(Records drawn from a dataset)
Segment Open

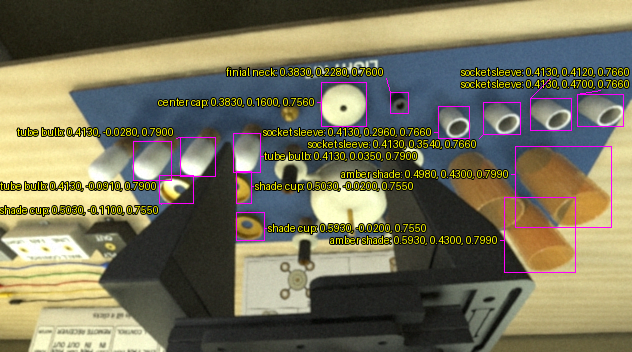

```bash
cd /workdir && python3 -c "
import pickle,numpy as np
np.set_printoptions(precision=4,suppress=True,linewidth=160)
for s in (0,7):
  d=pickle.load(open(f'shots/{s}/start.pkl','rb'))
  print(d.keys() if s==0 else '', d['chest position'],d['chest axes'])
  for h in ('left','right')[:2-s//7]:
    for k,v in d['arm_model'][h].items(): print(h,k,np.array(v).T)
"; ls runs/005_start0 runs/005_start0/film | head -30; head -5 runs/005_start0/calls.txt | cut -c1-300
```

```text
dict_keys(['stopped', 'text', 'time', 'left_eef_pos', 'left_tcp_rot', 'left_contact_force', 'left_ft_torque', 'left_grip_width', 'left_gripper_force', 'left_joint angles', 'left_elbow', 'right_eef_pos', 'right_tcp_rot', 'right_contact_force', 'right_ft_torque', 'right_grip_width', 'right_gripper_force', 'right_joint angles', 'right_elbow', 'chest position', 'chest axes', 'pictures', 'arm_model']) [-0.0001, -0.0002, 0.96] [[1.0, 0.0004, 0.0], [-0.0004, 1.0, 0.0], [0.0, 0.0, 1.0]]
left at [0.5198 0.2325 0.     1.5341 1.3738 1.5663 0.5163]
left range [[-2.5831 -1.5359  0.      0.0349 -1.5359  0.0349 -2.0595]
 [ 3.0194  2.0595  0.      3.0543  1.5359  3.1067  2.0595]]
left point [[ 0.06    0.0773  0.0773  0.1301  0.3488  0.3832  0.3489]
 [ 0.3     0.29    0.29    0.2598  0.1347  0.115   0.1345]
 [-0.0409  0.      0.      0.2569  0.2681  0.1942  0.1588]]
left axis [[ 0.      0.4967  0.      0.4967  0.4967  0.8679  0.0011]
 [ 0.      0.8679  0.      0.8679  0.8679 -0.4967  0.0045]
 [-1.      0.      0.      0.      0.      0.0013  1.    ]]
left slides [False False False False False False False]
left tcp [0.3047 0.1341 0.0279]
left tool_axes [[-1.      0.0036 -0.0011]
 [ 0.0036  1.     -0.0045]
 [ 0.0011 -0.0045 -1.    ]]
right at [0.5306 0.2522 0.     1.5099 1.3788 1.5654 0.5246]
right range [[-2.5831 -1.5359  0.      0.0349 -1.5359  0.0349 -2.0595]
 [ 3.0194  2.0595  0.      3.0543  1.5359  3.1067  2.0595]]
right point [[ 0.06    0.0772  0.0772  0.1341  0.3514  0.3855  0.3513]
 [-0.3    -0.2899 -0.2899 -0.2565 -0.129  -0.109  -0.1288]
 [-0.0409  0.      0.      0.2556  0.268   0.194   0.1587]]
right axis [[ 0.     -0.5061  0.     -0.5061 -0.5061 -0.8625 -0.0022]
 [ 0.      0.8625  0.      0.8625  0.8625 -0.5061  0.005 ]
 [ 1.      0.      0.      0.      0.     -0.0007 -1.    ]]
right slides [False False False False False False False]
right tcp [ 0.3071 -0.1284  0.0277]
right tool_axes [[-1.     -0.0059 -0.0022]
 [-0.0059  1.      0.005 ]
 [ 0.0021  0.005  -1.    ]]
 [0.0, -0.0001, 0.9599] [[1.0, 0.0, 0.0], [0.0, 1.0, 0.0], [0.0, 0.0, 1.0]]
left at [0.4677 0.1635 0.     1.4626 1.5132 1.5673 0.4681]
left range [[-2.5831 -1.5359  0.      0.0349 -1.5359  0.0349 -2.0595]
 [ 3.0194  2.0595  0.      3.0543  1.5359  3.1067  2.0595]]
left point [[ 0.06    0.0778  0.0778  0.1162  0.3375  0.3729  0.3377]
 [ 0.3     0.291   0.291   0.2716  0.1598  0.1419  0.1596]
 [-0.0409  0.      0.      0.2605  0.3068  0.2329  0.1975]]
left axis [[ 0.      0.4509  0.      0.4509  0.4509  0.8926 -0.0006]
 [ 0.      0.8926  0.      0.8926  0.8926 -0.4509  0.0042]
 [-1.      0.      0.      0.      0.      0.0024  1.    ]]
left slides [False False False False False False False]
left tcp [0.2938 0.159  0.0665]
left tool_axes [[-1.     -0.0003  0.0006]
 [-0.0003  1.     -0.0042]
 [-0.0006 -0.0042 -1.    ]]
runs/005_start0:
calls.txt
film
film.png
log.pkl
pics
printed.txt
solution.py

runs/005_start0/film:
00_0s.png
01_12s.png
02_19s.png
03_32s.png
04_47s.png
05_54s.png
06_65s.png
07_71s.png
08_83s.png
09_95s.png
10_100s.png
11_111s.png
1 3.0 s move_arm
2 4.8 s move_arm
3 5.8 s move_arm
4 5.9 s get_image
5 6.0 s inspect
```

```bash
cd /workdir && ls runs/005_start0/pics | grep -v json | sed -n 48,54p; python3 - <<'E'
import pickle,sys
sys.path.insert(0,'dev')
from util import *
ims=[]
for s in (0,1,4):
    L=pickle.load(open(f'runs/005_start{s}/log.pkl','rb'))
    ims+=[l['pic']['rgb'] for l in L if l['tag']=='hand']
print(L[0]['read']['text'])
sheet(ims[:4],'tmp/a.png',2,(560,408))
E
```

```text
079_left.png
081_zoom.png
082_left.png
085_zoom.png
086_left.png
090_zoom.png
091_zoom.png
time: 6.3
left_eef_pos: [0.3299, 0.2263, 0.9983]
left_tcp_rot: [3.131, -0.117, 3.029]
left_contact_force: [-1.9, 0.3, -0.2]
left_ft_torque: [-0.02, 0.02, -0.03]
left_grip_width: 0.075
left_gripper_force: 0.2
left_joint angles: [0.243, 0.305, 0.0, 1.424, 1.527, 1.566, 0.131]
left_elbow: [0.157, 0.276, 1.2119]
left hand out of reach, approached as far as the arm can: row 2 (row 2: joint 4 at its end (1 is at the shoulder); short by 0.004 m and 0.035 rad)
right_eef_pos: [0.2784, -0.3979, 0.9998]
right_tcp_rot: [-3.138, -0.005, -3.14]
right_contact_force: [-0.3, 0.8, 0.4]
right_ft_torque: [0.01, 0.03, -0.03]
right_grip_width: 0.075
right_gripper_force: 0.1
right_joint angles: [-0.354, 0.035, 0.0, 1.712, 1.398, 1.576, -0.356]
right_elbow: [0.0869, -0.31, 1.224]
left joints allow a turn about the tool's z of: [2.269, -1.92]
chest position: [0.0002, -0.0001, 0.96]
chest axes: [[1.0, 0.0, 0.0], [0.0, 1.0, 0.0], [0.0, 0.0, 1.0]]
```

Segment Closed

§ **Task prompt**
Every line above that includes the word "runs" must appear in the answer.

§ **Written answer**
"; ls runs/005_start0 runs/005_start0/film | head -30; head -5 runs/005_start0/calls.txt | cut -c1-300
runs/005_start0:
runs/005_start0/film:
cd /workdir && ls runs/005_start0/pics | grep -v json | sed -n 48,54p; python3 - <<'E'
    L=pickle.load(open(f'runs/005_start{s}/log.pkl','rb'))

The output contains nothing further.